Rissoles are a crowd-pleasing winner, but when you cover them with cheese and sweet caramelised onion, they’re even harder to refuse! This colourful plate also gets a serve of kumara fries and a family-friendly salad for a rainbow of delights.
1
onion
2
Kumara
1 clove
garlic
1
tomato
1
carrot
1 packet
Venison & Beef Mince
1 sachet
Aussie Spice Blend
¼ packet
fine breadcrumbs
(Contains: Gluten(Wheat))
1 packet
Shredded Cheddar Cheese
(Contains: Milk)
1 bag
salad leaves
1 packet
garlic aioli
(Contains: Eggs, Soy)
1
olive oil
1
egg
(Contains: Eggs)
1 tbs
soy sauce
(Contains: Gluten, Soy)
¼ tsp
salt
½ tbs
water
1 tsp
brown sugar
1.5 tbs
balsamic vinegar (for the onion)
½ tsp
honey
½ tbs
balsamic vinegar (for the dressing)

Preheat the oven to 220°C/200°C fan-forced. Peel the kumara and cut into fries. Place the kumara on a lined oven tray. Drizzle generously with olive oil, season with salt and toss to coat. Add a dash of water to the tray and bake until tender, 20-25 minutes.

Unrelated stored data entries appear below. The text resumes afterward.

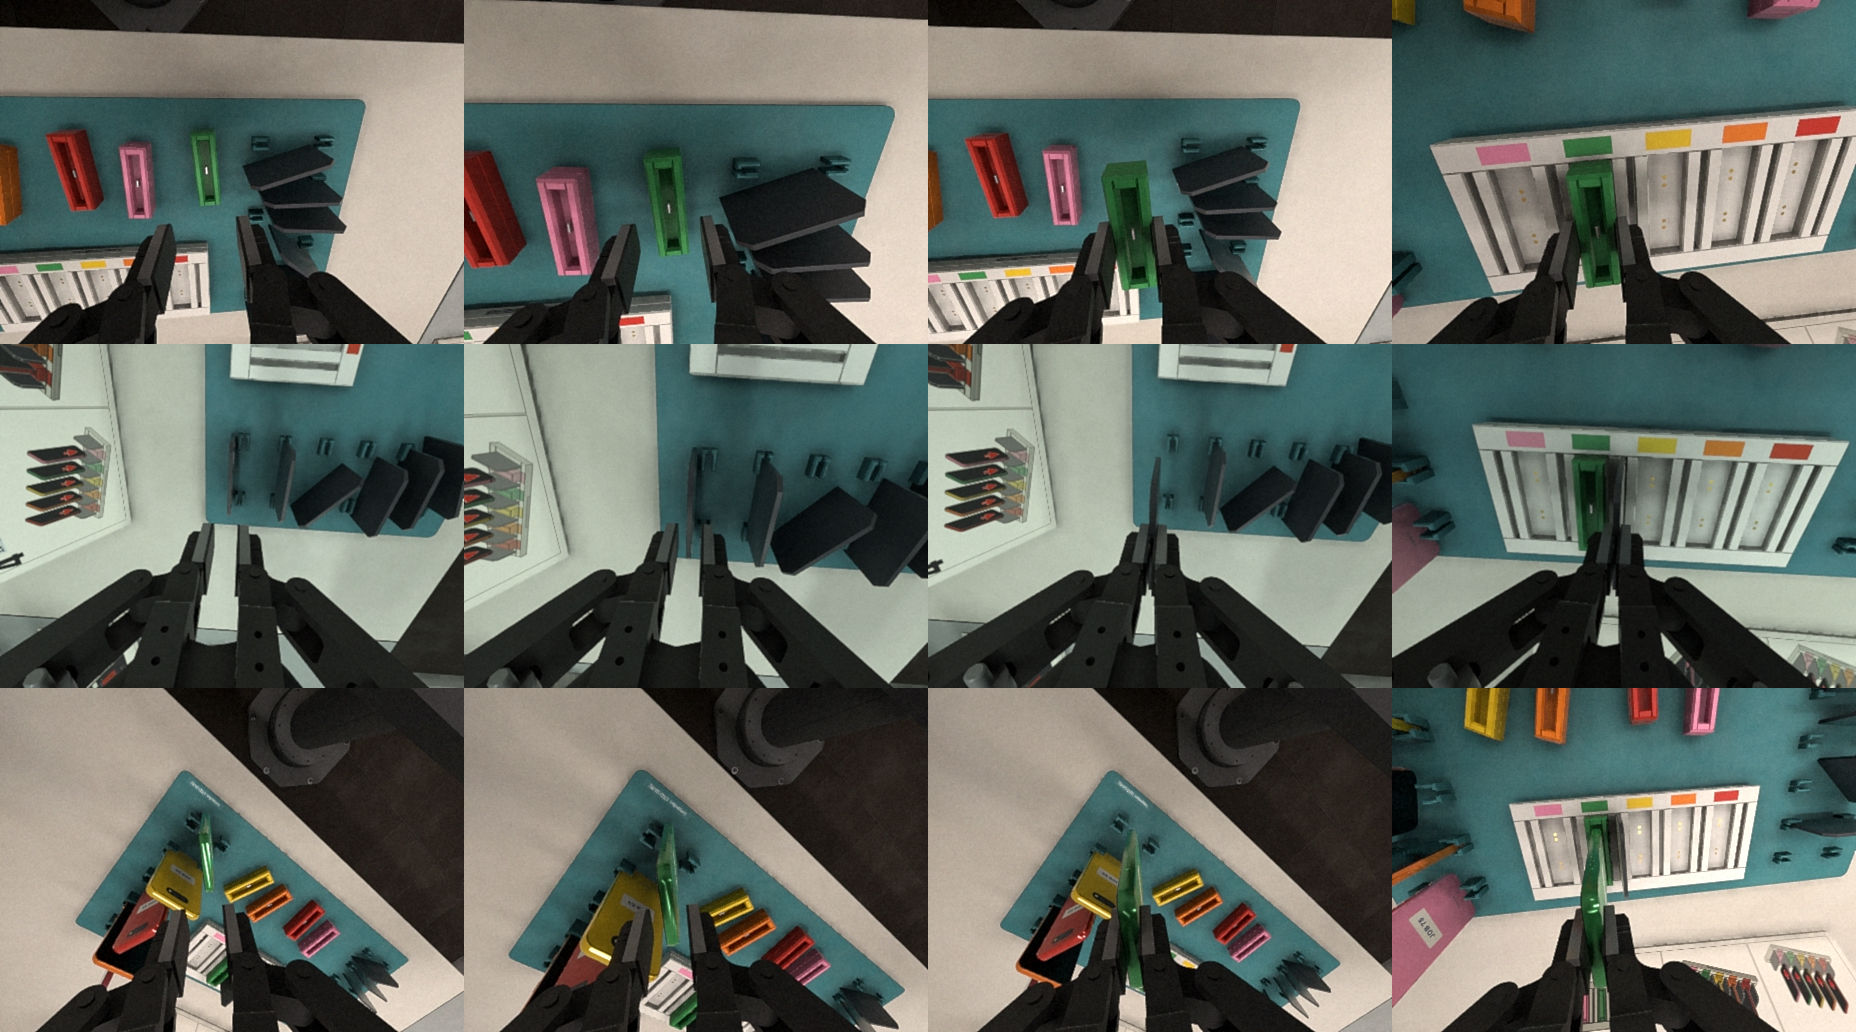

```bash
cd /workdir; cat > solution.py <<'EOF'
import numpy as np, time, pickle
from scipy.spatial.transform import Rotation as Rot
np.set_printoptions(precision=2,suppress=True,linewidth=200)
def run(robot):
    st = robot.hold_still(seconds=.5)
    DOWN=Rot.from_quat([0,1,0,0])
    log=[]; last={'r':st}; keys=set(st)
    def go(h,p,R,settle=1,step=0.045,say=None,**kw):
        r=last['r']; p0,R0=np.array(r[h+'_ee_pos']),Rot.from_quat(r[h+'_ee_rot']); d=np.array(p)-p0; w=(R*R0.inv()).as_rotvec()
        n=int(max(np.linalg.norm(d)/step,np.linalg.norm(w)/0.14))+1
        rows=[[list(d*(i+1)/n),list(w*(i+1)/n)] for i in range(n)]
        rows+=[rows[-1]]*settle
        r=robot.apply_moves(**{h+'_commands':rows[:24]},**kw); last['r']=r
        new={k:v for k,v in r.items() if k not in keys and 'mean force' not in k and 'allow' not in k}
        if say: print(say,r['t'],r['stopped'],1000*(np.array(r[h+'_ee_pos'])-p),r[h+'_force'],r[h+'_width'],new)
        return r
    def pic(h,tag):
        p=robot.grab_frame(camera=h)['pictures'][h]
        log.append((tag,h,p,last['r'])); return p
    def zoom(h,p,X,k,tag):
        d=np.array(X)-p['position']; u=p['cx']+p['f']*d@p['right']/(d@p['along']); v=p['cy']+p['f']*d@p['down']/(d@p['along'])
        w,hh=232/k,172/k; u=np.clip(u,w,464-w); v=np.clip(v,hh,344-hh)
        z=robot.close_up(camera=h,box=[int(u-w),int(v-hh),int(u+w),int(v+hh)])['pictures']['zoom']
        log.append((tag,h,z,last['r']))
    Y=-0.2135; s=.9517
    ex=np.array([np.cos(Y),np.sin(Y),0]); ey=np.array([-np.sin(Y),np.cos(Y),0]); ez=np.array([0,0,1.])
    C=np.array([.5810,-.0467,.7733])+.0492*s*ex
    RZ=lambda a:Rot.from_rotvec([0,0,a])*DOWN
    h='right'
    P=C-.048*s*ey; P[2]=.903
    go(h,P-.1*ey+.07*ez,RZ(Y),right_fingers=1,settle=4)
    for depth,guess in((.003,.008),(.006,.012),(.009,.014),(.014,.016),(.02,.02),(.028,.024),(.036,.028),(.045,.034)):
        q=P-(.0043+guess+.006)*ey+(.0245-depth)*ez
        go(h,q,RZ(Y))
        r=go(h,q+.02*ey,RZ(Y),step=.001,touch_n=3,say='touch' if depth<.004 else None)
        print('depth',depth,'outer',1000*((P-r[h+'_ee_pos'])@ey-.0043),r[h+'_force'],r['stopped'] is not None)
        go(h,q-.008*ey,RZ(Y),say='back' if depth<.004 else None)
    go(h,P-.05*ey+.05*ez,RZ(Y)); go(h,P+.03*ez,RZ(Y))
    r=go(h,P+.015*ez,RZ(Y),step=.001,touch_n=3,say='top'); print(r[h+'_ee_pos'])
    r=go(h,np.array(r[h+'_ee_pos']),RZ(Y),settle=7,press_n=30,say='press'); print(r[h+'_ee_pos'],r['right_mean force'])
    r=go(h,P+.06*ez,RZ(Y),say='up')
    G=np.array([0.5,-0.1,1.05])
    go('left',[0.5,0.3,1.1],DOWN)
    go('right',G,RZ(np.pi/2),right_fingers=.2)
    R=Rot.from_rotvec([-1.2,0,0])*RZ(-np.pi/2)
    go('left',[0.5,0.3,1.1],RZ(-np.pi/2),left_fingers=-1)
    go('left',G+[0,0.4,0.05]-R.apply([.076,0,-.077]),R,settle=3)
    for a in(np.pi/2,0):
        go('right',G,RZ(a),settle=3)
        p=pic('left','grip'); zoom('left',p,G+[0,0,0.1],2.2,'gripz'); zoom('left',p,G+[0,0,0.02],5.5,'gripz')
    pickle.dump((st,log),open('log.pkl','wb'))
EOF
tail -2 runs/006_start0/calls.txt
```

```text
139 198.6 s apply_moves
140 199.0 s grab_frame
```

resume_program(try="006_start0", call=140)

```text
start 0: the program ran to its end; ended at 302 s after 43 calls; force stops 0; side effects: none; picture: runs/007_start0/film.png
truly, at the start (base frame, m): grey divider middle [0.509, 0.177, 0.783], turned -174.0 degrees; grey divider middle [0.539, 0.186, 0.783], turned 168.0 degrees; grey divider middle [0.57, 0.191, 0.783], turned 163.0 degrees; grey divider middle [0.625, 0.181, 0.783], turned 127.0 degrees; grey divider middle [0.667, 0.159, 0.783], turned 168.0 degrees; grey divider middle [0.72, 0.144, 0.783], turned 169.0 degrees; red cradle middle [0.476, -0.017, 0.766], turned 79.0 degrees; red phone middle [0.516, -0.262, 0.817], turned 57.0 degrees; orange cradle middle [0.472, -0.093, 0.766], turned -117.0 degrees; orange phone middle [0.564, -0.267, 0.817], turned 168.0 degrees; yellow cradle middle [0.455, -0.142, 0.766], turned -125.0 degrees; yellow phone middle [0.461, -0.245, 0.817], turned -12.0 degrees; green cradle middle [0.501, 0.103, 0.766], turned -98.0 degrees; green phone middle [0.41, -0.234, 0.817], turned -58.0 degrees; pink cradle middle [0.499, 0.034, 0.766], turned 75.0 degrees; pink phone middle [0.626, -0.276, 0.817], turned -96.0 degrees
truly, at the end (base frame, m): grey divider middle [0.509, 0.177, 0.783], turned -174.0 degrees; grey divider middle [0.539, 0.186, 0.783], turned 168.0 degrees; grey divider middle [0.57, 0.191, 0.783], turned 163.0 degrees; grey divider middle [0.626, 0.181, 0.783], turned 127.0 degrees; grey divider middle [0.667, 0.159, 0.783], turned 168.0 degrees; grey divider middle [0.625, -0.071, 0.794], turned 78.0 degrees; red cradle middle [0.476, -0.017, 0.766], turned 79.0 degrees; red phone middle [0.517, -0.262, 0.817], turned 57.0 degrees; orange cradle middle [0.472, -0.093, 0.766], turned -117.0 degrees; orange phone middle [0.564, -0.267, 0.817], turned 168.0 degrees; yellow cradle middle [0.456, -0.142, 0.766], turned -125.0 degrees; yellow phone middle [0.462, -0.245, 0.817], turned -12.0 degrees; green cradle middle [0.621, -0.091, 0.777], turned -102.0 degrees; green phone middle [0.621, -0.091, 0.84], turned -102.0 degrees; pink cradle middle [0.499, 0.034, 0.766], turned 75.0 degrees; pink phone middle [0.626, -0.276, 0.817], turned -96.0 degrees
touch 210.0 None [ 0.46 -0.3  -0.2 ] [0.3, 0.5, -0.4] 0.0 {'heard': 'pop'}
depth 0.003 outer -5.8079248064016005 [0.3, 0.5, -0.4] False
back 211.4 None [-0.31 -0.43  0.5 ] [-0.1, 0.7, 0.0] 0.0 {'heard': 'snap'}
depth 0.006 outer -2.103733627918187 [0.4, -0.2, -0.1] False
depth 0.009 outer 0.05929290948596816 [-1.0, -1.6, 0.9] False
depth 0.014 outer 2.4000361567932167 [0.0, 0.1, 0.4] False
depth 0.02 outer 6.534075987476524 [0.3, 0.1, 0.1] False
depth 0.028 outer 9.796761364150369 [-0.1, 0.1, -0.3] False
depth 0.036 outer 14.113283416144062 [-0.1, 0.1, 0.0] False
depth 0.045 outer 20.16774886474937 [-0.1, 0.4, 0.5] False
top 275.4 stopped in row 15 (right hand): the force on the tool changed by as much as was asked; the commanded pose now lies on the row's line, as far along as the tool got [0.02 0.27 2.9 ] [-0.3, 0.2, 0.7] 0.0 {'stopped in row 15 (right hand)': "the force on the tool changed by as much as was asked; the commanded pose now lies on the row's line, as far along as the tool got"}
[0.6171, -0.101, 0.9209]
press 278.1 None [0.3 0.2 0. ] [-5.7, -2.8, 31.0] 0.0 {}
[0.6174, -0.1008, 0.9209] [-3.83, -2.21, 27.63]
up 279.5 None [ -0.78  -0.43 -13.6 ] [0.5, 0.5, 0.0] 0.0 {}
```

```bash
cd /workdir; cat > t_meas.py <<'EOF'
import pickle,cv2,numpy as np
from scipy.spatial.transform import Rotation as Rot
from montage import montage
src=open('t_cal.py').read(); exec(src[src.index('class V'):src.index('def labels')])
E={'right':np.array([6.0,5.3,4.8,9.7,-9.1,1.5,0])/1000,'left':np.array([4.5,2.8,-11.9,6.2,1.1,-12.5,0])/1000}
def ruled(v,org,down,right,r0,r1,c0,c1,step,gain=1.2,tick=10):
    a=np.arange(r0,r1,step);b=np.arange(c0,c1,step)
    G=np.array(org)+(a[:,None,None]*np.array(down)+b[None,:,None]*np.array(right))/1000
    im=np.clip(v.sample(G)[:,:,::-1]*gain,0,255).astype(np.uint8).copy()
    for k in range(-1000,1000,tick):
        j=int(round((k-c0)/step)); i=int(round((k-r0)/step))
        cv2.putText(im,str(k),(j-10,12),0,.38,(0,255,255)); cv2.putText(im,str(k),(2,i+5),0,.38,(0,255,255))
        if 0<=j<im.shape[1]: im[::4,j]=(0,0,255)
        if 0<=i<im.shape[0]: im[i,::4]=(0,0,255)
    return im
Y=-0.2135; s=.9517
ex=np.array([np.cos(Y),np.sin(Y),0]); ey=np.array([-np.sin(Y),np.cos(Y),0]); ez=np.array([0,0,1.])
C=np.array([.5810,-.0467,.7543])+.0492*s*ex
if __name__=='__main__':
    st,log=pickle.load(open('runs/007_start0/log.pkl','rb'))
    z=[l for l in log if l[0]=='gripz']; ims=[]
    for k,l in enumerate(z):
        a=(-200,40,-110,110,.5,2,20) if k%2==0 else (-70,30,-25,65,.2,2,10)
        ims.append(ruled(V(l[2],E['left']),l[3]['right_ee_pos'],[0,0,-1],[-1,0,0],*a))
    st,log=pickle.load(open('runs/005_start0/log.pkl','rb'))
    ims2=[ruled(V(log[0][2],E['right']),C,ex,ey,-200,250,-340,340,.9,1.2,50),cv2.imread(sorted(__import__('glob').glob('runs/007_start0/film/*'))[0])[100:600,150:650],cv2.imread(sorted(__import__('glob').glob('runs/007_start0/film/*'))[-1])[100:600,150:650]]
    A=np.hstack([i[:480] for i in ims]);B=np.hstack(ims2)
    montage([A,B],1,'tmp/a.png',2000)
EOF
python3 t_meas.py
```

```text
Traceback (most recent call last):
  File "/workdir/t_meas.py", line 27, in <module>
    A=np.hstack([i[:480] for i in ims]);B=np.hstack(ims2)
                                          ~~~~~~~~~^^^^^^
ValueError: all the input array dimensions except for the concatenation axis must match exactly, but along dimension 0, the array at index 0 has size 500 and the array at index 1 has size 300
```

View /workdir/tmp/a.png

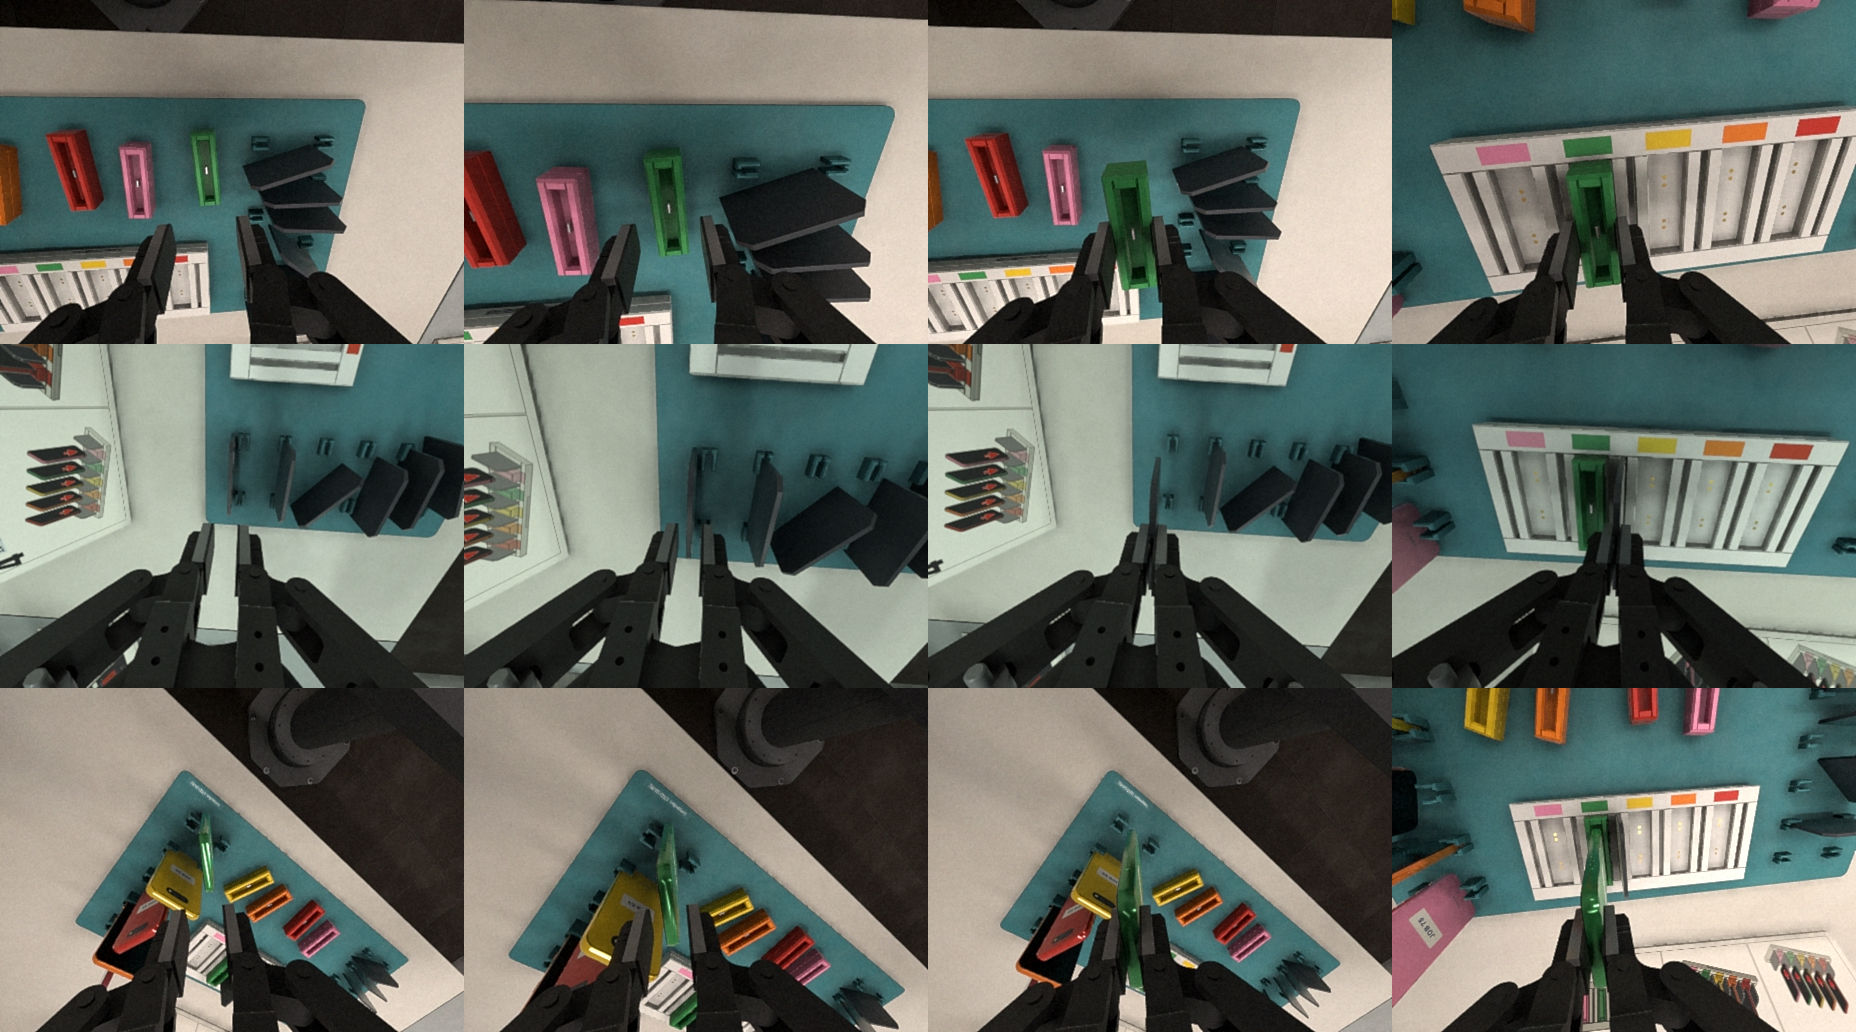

While the fries are baking, finely chop the garlic. Thinly slice the red onion. Roughly chop the tomato. Grate the carrot. In a large bowl, combine the venison & beef mince, garlic, Aussie spice blend, fine breadcrumbs (see ingredients), egg, soy sauce and the salt. Using damp hands, shape heaped spoonfuls of the mixture into meatballs, then flatten to make 2cm-thick rissoles. Transfer to a plate. You should get 3-4 rissoles per person.

In a large frying pan, heat a drizzle of olive oil over a medium heat. Cook the onion, stirring, until softened, 5-6 minutes. Add the water, brown sugar and balsamic vinegar (for the onion) and mix well. Cook until dark and sticky, 3-5 minutes. Transfer to a small bowl.

Return the frying pan to a medium-high heat with a drizzle of olive oil. Cook the rissoles until just cooked through, 3-4 minutes each side. In the last 2-3 minutes of cook time, sprinkle the shredded Cheddar cheese over the rissoles and cover with a lid (or foil) until melted.
TIP: If your pan is getting crowded, cook the rissoles in batches for the best results!

In a medium bowl, combine the honey, a generous drizzle of olive oil and balsamic vinegar(for the dressing). Season with salt and pepper. Add the mixed salad leaves, tomato and carrot. Toss to coat.

Divide the venison and beef rissoles, garden salad and kumara fries between plates. Top the rissoles with the caramelised onion and serve with the garlic aioli.